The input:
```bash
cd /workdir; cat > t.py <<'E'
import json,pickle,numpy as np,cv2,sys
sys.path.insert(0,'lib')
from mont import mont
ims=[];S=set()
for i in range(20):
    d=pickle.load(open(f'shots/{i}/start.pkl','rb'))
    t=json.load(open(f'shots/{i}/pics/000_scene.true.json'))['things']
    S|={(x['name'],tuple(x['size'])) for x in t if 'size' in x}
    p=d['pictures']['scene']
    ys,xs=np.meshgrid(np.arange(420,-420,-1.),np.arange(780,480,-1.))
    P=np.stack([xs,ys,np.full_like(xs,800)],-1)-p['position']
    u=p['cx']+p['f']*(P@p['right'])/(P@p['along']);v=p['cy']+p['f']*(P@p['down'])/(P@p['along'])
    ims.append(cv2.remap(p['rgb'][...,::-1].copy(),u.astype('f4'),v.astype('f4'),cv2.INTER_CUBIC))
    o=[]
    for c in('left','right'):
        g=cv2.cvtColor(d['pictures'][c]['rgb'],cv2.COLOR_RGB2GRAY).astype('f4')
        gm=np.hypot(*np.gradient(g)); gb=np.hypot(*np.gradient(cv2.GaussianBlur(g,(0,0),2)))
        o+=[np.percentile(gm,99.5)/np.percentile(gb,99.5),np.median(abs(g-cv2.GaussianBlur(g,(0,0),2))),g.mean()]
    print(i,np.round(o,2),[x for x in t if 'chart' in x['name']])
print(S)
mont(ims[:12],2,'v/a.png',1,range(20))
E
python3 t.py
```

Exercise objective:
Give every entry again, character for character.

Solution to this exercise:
```bash
cd /workdir; cat > t.py <<'E'
import json,pickle,numpy as np,cv2,sys
sys.path.insert(0,'lib')
from mont import mont
ims=[];S=set()
for i in range(20):
    d=pickle.load(open(f'shots/{i}/start.pkl','rb'))
    t=json.load(open(f'shots/{i}/pics/000_scene.true.json'))['things']
    S|={(x['name'],tuple(x['size'])) for x in t if 'size' in x}
    p=d['pictures']['scene']
    ys,xs=np.meshgrid(np.arange(420,-420,-1.),np.arange(780,480,-1.))
    P=np.stack([xs,ys,np.full_like(xs,800)],-1)-p['position']
    u=p['cx']+p['f']*(P@p['right'])/(P@p['along']);v=p['cy']+p['f']*(P@p['down'])/(P@p['along'])
    ims.append(cv2.remap(p['rgb'][...,::-1].copy(),u.astype('f4'),v.astype('f4'),cv2.INTER_CUBIC))
    o=[]
    for c in('left','right'):
        g=cv2.cvtColor(d['pictures'][c]['rgb'],cv2.COLOR_RGB2GRAY).astype('f4')
        gm=np.hypot(*np.gradient(g)); gb=np.hypot(*np.gradient(cv2.GaussianBlur(g,(0,0),2)))
        o+=[np.percentile(gm,99.5)/np.percentile(gb,99.5),np.median(abs(g-cv2.GaussianBlur(g,(0,0),2))),g.mean()]
    print(i,np.round(o,2),[x for x in t if 'chart' in x['name']])
print(S)
mont(ims[:12],2,'v/a.png',1,range(20))
E
python3 t.py
```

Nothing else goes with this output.